Daí consultar um dicionário, juntar os conhecimentos foi um passo. Overdose, exagero, dose acima do limite... Na minha memória há uma imagem inesquecível de Elis cantando "Atrás da Porta" de Chico Buarque, onde ela fala da dor de ser abandonada pelo seu amor. Elis canta e chora. Seu rosto exprime a dor e lágrimas reais escorrem pelo seu rosto... Entendi a overdose de Elis: foi uma dose insuportável de emoção, de sentimento. Foi uma dose elevadíssima de sinceridade, de envolvimento, de paixão...
          A autópsia disse que foi de cocaína, mas Elis viveu e morreu de overdose de paixão.
          Desde então comecei a reparar que as pessoas que eu admirava muito viviam e morriam no exagero, na overdose. Muito tempo depois, Cazuza confirmou, ele próprio vítima de uma vida over, que o fez vítima de aids.
          Em 1987 foi a vez de Carlos Drummond de Andrade, o poeta mineiro que cultuou em suas poesias a terra, a amargura, a família, morrer apenas doze dias depois da morte de sua filha Maria Julieta. Overdose de sentimentos, de ligação com a filha... Mais ma vez a overdose de paixão...
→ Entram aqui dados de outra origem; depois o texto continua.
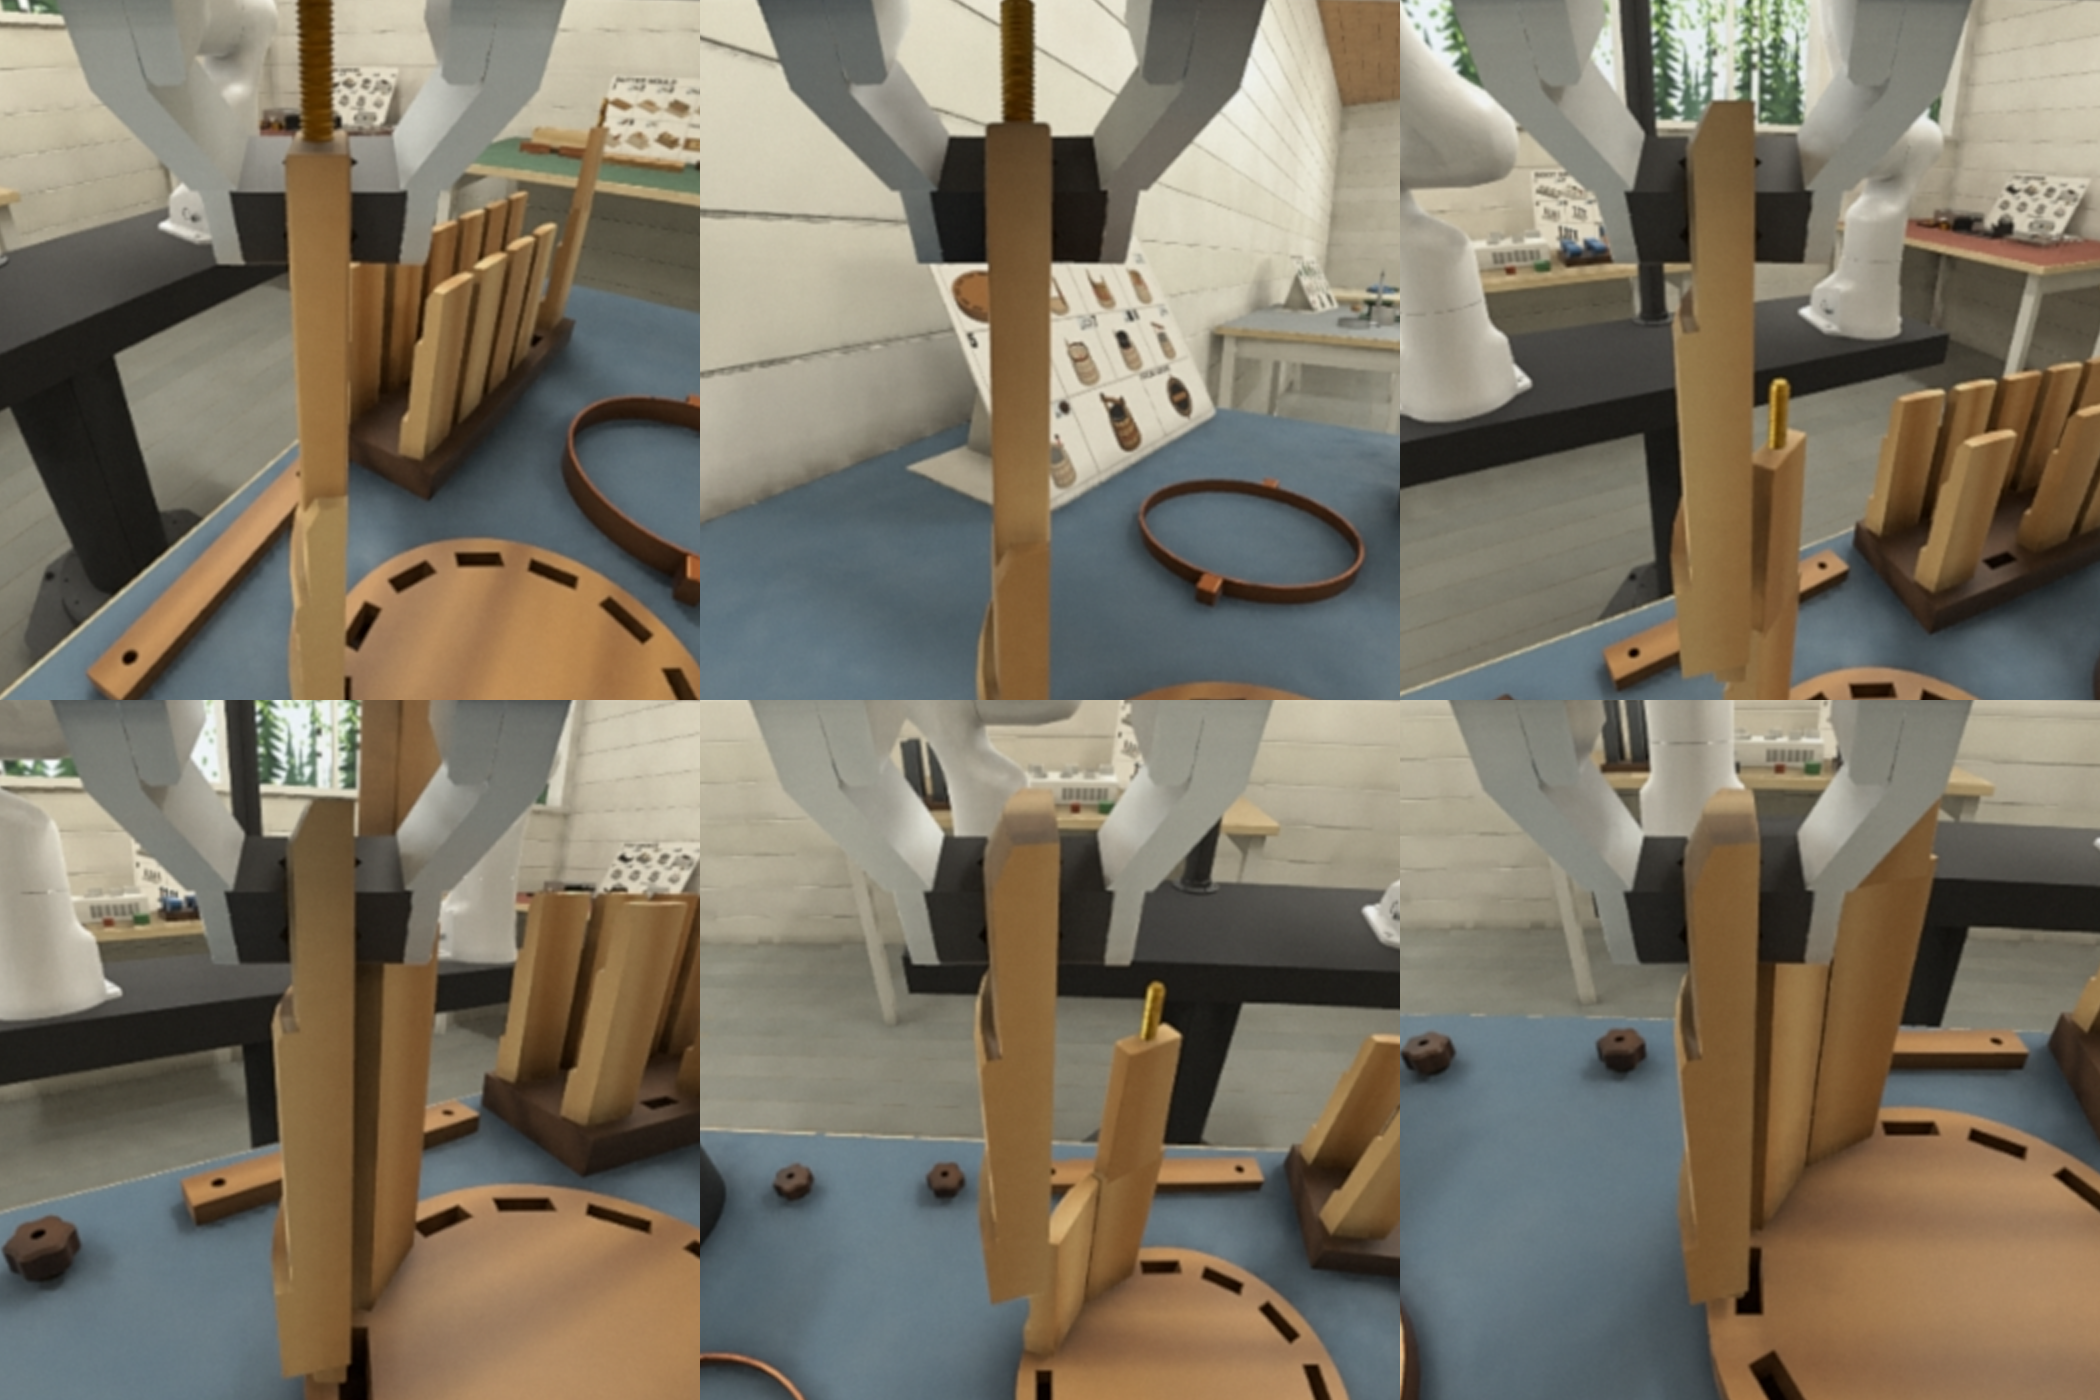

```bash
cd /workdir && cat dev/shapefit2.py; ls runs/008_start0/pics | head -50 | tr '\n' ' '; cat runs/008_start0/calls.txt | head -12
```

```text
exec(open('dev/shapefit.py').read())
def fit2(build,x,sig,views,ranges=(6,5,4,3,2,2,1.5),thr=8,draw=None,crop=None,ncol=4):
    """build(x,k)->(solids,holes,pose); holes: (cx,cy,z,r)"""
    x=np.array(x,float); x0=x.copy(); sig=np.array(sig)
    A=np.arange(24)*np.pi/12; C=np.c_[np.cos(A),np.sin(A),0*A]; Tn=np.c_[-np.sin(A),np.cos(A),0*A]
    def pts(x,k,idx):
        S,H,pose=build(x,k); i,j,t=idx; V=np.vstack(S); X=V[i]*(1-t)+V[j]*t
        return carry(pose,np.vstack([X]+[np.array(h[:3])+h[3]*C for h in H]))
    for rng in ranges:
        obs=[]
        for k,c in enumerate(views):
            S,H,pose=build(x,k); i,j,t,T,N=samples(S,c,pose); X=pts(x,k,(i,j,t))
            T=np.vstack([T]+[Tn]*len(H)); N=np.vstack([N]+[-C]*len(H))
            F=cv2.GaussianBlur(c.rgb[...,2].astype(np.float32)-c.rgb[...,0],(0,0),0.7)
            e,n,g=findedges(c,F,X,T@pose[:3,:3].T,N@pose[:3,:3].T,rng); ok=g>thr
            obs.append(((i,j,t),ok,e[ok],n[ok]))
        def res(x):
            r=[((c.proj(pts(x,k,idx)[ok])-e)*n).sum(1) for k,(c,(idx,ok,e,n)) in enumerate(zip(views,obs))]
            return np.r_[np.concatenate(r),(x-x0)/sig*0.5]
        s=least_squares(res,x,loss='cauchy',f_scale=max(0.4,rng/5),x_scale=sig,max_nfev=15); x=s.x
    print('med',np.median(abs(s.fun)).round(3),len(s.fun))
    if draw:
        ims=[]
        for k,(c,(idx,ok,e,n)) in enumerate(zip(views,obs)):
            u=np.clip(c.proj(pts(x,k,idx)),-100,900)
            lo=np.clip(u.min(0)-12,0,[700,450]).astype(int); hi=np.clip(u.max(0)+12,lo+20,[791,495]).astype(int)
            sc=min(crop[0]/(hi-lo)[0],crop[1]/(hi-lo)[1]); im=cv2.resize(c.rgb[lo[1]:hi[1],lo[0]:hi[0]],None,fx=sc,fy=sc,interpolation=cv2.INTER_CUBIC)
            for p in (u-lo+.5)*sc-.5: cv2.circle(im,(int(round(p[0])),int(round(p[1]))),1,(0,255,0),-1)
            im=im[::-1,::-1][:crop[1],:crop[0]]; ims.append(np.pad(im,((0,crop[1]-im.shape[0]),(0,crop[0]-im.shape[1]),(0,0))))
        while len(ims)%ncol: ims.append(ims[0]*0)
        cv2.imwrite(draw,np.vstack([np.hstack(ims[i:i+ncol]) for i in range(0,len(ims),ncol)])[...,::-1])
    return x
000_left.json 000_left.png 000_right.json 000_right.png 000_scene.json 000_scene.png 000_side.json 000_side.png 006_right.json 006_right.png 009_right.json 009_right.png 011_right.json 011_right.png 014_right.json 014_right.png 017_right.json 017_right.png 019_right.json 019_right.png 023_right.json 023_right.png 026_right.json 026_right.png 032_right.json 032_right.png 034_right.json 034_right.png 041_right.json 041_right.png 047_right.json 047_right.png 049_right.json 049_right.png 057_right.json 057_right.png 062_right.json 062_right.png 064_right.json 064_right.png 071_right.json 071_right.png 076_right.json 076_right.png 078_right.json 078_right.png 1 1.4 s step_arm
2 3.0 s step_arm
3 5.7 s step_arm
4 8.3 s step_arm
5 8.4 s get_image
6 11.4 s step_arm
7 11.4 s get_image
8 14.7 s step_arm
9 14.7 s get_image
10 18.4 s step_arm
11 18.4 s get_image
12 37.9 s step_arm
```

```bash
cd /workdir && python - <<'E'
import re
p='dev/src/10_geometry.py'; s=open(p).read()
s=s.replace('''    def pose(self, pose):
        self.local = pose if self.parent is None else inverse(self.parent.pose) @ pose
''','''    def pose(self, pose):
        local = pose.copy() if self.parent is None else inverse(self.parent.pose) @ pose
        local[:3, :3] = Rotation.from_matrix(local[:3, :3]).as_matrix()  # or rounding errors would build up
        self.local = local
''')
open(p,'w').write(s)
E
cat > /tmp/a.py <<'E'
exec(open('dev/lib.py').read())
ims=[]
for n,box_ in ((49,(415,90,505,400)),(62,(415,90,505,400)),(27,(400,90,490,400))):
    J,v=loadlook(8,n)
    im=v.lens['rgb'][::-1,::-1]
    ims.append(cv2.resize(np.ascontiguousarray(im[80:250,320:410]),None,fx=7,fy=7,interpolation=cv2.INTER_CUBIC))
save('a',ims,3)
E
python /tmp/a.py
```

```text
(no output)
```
          Que dizer de Janis Joplin e Jimi Hendrix, em suas overdoses de música, seus rock/blues executados com o corpo e a alma, visceral e sensualmente? As overdoses de anfetaminas foram pequenas perto de suas paixões pelo movimento hippie.
          E Che Guevara, hoje estampado nas camisetas de jovens que as vezes nem sabe quem é aquele rapaz de boina que dizia: "hay que endurecerse, pero sin perder la ternura jamás"? Este também morreu e viveu em overdose. A sua foi de crença na revolução, crença que poderia mudar o mundo. Deixou a revolução vitoriosa em cuba e partiu pelo resto de nossa América, a plantar as sementes da transformação. Ganhou uma medalha no Brasil, uma emboscada na Bolívia, um tiro traiçoeiro num quartel sujo. Ganhou também o direito de estar na camiseta dos jovens, ganhou uma poesia de Ferreira Gullar e ganhou a minha admiração. Deve estar feliz com sua overdose.
          E Dom Pedro Casaldáliga, espanhol que saiu de sua terra para ser bispo no coração do Brasil? Este vive até hoje em sua overdose de amor à sua Igreja, ao povo simples e explorado das áreas de conflito de terras. Está lá com seu corpo magro vestido em roupas simples, sem anel de ouro. Seu palácio episcopal é uma casa com chão de terra batida. É de lá que sai seu grito , é de lá que sai seu exemplo e suas poesias repletas da realidade do povo sofrido. É de lá que ele fala em outro grande herói que viveu e morreu por causa da overdose: Jesus Cristo - overdose de amor, paixão, crença...           No final da noite de sábado, a televisão noticiou a morte de Cássia Eller. Adivinha a causa da morte? Overdose. Não sei qual foi a overdose de Cássia Eller, mas espero que ela esteja satisfeita. Gostava dela cantando as versões originais de "Por Enquanto" do Legião Urbana e "Malandragem" do Cazuza.. As versões novas, feitas para o disco Acústico MTV me pareceram sem alma, muito comerciais. Mesmo assim vou me lembrar de Cássia Eller. Ela não vai para a minha galeria de heróis, conheci pouco dela para isso, por enquanto. Mas vou procurar entender sua overdose.